L’istituzione della Giornata nazionale contro la Pedofilia e la Pedopornografia, designata nel 2009 in Italia, è senza dubbio un’iniziativa essenziale, anche se una giornata non basta. Agnes, una ragazza di 23 anni, lo ha dimostrato raccontando a Vanityfair la sua storia. «Quando gli abusi sono iniziati era il 2010, avevo 12 anni – ha detto – Ero piccola, sapevo poco e nulla in merito alla sfera sessuale, e tutto quello che mi è capitato era nuovo e privo di senso. Gli abusi fisici sono durati circa 2 anni, mentre quello psicologico si è protratto fino alla denuncia». Una testimonianza, questa, che, in giornate come quella di oggi, serve principalmente da monito per chiunque cerchi la forza di denunciare, per chiunque non si renda conto di essere vittima di pedofilia, per tutti i genitori che non ne colgono i segnali.
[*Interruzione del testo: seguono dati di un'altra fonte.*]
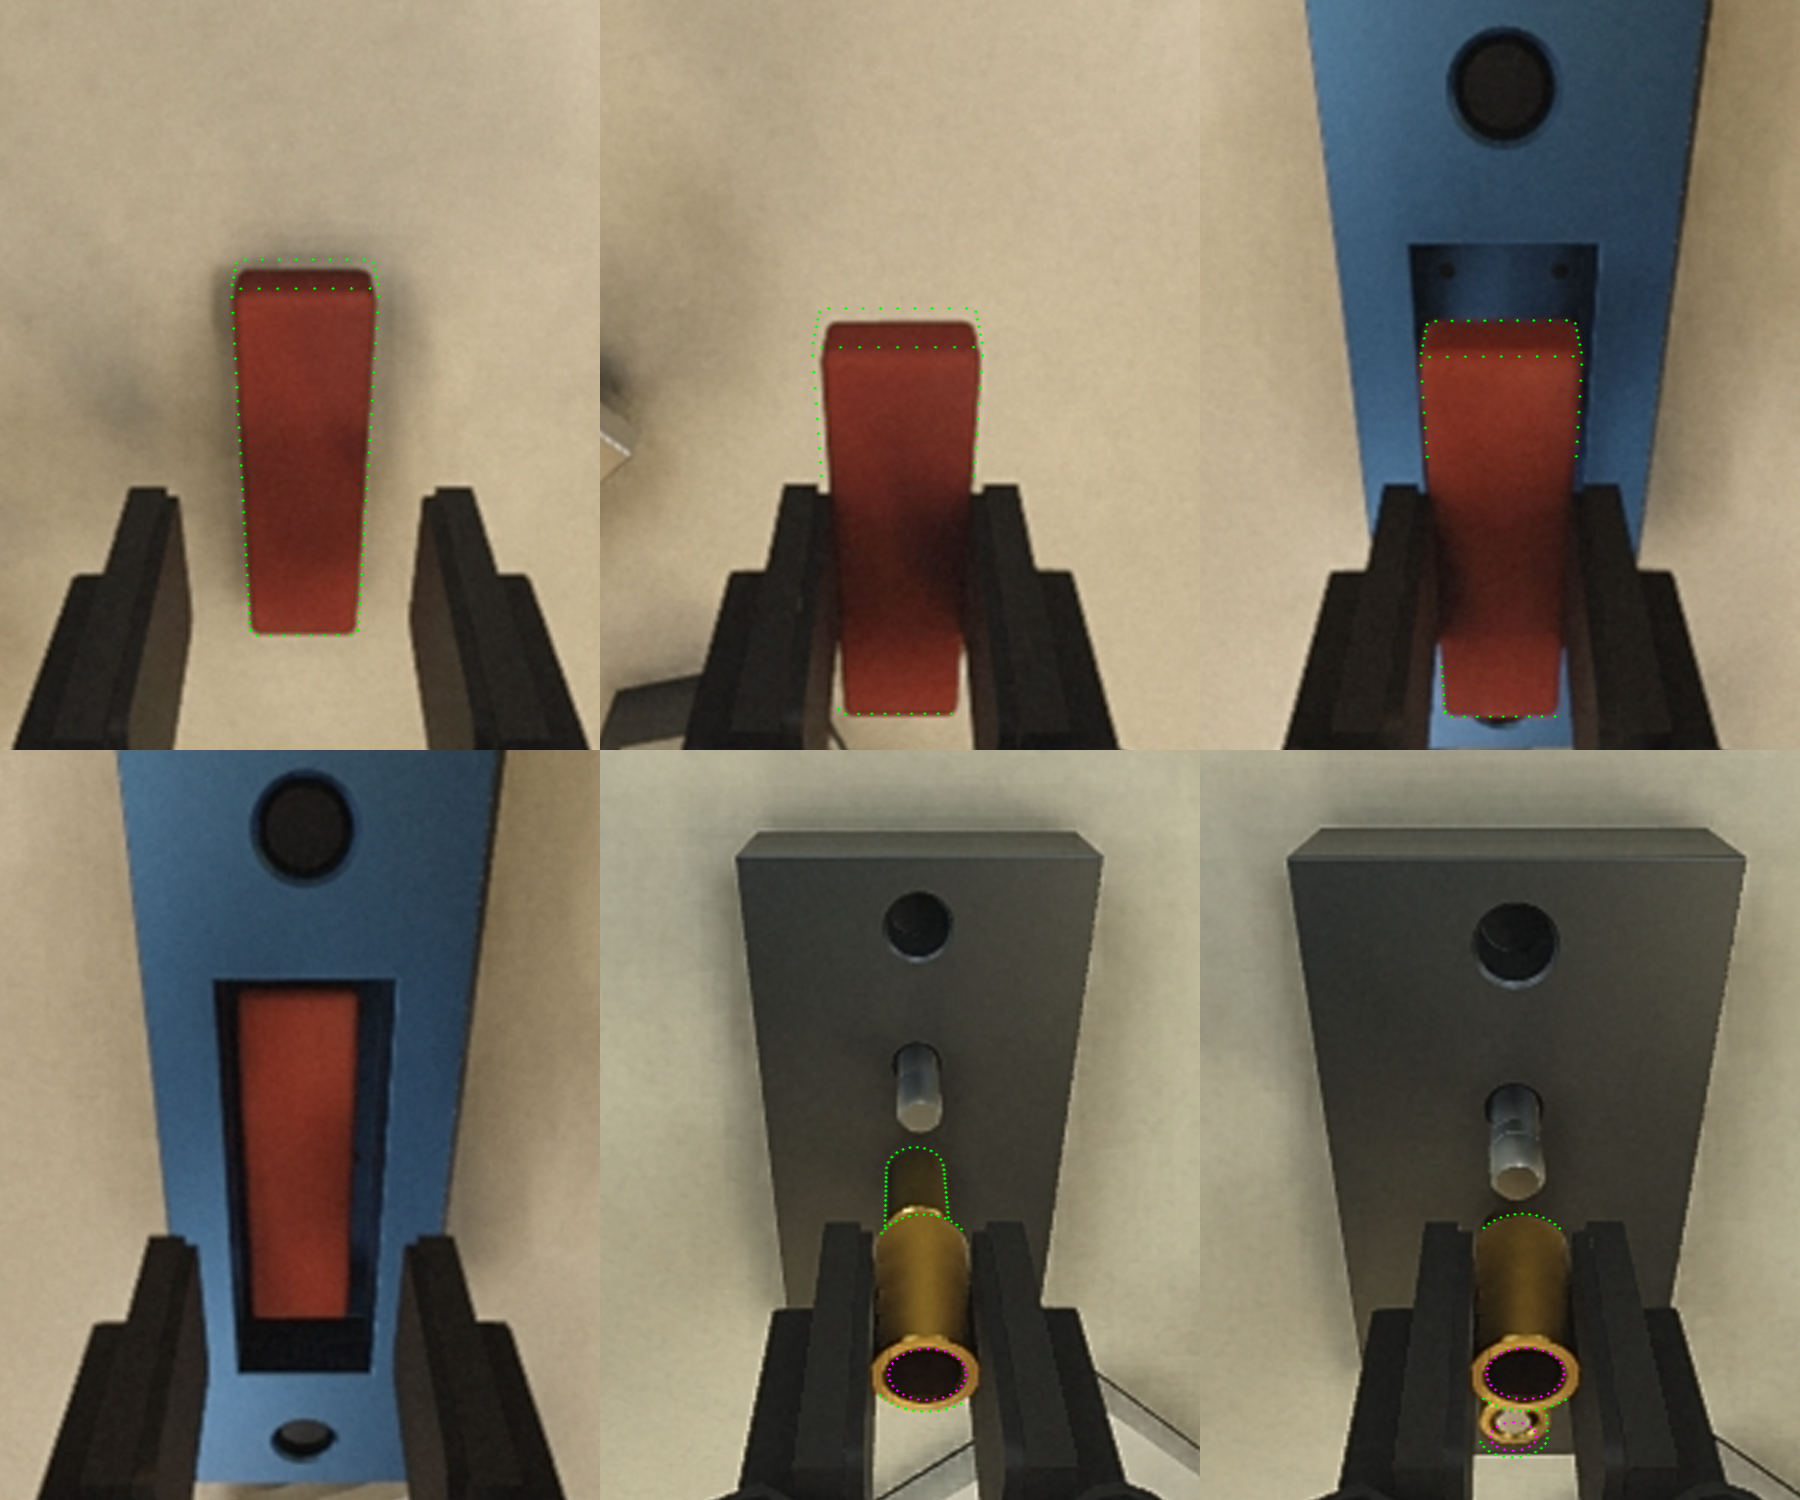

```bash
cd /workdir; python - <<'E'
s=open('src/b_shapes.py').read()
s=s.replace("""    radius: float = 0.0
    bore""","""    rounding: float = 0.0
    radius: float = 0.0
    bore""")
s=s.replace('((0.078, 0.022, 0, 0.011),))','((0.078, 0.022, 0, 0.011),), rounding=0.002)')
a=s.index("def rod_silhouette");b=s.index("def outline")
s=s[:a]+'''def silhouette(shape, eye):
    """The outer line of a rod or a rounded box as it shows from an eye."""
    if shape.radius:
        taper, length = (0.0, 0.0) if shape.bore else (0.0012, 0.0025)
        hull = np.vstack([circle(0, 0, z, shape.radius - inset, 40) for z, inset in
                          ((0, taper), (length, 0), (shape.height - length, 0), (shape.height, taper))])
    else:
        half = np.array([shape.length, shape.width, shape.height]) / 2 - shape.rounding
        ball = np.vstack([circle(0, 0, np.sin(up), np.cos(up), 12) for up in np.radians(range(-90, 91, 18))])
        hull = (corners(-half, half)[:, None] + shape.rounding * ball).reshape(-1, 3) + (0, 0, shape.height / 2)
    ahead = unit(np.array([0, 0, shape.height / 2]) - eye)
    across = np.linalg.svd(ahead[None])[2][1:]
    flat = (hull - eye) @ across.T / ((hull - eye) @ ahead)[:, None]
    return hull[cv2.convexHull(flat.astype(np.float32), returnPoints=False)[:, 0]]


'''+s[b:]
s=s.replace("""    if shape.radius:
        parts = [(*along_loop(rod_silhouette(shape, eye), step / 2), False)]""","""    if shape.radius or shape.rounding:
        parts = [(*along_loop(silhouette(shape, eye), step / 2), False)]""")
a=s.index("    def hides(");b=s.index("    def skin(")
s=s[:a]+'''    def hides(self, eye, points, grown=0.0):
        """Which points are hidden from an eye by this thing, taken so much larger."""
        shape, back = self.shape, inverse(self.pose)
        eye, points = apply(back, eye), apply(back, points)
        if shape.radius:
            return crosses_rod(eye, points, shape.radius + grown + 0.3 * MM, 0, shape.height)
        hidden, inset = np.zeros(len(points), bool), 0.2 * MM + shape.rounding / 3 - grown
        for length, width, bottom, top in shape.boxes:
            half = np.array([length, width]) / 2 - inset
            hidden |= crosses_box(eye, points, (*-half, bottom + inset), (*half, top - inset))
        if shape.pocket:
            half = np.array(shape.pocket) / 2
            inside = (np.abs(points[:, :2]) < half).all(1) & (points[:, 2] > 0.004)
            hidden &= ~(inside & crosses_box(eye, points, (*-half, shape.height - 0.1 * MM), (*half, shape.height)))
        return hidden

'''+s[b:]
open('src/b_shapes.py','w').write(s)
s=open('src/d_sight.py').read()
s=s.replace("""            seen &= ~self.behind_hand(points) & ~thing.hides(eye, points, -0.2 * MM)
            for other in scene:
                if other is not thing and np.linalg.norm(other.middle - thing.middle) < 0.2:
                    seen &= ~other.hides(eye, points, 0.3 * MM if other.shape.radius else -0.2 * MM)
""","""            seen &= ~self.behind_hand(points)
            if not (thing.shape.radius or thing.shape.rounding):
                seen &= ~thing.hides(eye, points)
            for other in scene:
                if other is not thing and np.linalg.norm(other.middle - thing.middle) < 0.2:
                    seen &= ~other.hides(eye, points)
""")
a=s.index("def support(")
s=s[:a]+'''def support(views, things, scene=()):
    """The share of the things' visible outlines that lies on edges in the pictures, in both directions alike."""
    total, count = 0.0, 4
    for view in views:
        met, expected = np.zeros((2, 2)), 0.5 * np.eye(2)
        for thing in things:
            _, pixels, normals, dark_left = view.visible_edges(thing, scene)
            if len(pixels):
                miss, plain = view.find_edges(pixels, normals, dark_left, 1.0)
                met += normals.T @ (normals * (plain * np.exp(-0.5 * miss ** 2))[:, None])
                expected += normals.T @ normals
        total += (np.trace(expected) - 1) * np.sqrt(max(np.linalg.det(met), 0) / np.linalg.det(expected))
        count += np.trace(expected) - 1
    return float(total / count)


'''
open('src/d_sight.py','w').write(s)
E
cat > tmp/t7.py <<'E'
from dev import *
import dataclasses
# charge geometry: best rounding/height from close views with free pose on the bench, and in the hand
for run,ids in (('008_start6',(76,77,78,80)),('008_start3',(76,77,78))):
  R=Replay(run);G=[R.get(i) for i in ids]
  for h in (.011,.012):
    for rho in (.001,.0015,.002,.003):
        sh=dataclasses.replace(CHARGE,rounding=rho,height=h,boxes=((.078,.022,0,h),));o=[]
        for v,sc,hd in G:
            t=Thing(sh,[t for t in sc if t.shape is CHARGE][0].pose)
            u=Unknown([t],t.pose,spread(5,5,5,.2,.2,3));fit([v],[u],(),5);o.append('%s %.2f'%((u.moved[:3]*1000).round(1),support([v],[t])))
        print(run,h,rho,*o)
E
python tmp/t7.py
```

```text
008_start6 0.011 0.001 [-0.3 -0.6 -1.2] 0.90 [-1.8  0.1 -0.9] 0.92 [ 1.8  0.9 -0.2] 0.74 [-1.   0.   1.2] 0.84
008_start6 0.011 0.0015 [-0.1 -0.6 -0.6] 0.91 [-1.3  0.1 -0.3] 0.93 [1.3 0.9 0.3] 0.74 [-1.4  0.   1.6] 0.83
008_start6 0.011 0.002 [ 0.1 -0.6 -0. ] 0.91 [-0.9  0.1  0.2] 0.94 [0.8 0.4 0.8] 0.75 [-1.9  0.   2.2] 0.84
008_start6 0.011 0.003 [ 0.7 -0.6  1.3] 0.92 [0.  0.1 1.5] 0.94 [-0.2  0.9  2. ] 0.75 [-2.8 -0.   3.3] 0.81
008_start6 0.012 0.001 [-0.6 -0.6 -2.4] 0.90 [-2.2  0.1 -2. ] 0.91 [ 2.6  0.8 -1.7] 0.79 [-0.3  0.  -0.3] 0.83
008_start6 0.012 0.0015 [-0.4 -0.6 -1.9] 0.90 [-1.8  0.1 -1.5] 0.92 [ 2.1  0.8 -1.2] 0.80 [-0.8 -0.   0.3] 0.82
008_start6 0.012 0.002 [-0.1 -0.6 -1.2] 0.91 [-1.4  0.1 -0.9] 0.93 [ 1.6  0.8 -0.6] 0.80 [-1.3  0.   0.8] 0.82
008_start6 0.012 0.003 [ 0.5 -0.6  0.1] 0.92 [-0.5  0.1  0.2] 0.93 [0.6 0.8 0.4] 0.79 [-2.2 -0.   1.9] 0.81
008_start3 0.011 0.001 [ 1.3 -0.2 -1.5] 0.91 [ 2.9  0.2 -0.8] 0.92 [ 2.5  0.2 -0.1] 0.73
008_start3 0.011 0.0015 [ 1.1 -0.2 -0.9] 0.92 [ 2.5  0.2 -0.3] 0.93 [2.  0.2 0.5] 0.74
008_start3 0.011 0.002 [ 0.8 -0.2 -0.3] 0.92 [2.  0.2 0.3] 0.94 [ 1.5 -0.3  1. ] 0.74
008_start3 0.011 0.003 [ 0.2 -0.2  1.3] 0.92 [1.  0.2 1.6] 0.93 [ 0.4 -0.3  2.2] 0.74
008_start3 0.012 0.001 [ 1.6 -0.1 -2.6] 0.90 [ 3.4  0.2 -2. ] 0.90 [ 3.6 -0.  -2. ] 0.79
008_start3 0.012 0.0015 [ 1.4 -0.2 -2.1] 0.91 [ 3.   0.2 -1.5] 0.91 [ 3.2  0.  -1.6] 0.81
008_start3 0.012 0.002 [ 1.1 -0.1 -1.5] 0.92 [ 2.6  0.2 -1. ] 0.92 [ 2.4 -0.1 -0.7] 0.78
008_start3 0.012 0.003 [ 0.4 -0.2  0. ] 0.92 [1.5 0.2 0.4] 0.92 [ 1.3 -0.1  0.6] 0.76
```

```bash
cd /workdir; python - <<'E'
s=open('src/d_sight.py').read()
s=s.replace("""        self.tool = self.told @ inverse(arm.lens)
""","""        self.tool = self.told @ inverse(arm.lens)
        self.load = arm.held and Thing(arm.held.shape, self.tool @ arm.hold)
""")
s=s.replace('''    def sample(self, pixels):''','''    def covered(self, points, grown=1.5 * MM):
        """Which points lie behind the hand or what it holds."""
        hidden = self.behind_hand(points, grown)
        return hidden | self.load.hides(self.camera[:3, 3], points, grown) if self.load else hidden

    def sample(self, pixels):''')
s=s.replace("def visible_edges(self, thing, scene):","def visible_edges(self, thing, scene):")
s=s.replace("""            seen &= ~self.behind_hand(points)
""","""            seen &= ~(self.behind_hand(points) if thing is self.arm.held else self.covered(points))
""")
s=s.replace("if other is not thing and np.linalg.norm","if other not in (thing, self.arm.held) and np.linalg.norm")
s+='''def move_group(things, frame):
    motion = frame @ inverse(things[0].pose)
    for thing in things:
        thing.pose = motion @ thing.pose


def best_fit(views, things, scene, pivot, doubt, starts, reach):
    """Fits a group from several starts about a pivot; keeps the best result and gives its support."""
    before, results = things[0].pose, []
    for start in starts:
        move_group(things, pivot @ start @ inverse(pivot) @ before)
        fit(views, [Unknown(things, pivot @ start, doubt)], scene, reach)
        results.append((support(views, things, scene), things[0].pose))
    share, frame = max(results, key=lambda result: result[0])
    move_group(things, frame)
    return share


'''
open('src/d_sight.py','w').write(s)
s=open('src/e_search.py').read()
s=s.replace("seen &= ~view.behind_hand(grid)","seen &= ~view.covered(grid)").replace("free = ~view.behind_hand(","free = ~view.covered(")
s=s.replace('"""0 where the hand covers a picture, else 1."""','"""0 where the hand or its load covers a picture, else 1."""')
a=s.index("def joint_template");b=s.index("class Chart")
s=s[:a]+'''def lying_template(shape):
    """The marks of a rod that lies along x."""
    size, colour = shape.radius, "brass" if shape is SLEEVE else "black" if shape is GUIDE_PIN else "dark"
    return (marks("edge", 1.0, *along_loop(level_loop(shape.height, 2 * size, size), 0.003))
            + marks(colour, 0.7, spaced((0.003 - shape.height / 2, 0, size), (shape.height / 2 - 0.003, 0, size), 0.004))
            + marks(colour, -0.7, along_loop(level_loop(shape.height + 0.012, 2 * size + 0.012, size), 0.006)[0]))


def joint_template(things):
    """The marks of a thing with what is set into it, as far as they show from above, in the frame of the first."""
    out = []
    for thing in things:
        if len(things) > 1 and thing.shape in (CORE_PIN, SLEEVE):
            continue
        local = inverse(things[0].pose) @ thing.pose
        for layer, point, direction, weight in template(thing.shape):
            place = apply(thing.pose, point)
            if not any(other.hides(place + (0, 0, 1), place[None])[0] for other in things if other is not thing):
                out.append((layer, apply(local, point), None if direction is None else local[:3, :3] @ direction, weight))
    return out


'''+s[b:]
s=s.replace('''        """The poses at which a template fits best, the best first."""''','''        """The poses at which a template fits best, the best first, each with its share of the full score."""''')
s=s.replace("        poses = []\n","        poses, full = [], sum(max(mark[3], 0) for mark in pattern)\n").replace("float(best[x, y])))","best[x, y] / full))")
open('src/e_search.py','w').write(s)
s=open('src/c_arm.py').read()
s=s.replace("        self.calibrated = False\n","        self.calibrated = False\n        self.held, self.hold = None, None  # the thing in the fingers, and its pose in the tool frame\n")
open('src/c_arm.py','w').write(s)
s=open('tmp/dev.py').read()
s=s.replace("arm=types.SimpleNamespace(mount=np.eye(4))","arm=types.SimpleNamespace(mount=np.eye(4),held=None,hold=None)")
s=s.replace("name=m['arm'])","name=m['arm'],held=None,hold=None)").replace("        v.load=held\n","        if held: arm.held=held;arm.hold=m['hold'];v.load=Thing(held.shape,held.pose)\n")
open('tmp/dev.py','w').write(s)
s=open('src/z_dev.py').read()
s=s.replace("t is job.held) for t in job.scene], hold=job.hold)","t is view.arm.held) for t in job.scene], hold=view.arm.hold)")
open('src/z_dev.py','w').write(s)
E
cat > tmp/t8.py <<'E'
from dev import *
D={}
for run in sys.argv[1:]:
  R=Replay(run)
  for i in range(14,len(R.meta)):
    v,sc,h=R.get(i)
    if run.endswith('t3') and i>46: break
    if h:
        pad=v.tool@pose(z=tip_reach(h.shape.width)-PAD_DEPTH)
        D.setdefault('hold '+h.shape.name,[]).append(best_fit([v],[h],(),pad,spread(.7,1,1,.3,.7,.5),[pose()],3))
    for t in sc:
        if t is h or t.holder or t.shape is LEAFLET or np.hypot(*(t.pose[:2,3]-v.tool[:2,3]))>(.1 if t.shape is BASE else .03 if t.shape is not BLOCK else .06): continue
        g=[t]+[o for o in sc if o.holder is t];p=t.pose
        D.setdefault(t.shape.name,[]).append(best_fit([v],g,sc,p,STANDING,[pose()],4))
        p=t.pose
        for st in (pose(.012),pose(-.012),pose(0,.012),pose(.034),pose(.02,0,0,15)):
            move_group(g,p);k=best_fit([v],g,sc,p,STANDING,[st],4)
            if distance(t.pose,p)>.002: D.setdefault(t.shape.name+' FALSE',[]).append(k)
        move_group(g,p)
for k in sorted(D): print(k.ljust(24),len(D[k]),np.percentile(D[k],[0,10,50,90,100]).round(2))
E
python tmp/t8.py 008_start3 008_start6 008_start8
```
Perché quello della pedofilia è un tema raccapricciante che tocca da vicino i bambini quanto il mondo degli adulti, se si considera come questo fenomeno metta in evidenza la debolezza dei freni che poniamo a tutela dei minori e, in generale, delle generazioni future. Qualsiasi cosa si dica appare riduttiva per definizione. Una presa di posizione risulta in ogni caso tardiva rispetto allo sviluppo del problema, rispetto al numero dei casi. De Mause, uno degli studiosi più famosi della storia dell’infanzia, scrisse: “La storia dell’infanzia è un incubo dal quale solo di recente abbiamo cominciato a destarci. Più si va addietro nella storia più basso appare il grado di attenzione per il bambino, e più frequentemente tocca a costui la sorte di venire assassinato, abbandonato, picchiato, terrorizzato, e di subire violenze sessuali”. Il bambino è infatti una figura del sociale scoperta di recente, tuttora scarsamente ricostruita nel suo passato silenzioso, misterioso, e difficilmente separato dal mondo dell’adulto. Non tanto per la mancanza di interesse nei confronti dell’infanzia, quanto per il modo in cui un adulto percepisce e rappresenta la propria relazione con essa.
Pedofilia di oggi e pederastia di ieri
È stato con l’evolversi di particolari discipline, quali la psicologia, la pedagogia, e il conseguente sviluppo del diritto, che il bambino può dirsi soggetto di relazione. Come si legge in “Innocenza violata. Storie, riflessioni, proposte per combattere la violenza sui (ai) minori”, di Caterina Fischetti, «Nell’antichità classica il bambino era considerato non un essere con un valore in sé, ma un essere menomato perché mancante delle doti di un adulto. L’infanzia era ritenuta un’età imperfetta e, per questo, era oggetto di autoritarismo vessatorio e di discipline oppressive». La cosiddetta pederastia contemplava pratiche che noi oggi descriveremmo come violenza sessuale. Dal greco pàis- “ragazzo” o, in senso lato, “figlio”, ed erastès- “amante” (la cui radice deriva da “eros”, pertanto “amore per i ragazzi”) il termine veniva usato per indicare una relazione di tipo, anche erotico/sessuale, tra una persona adulta e un adolescente. Il suo significato viene distinto da quello di pedofilia, poiché essa si riferisce al desiderio sessuale nei confronti di un bambino o una bambina impubere. Sono diversi gli antichisti che respingono il paragone tra la pedofilia di oggi e la pederastia dell’antichità (soprattutto greca), affermando che all’epoca la pederastia era integrata nella cultura della polis come vera e propria istituzione sociale. Tra l’altro, oggetto d’amore erano gli adolescenti, quelli già maturi sessualmente. Gli ateniesi di allora rivolgevano le loro attenzioni soltanto ai ragazzi puberi che però dovevano essere consenzienti. Il sesso con soggetti pre-puberi (pedofilia) era punito con condanne severe, fino alla pena di morte. Questioni certamente colme di contraddizioni che non mancano di suscitare qualche problema dal punto di vista morale e psicologico.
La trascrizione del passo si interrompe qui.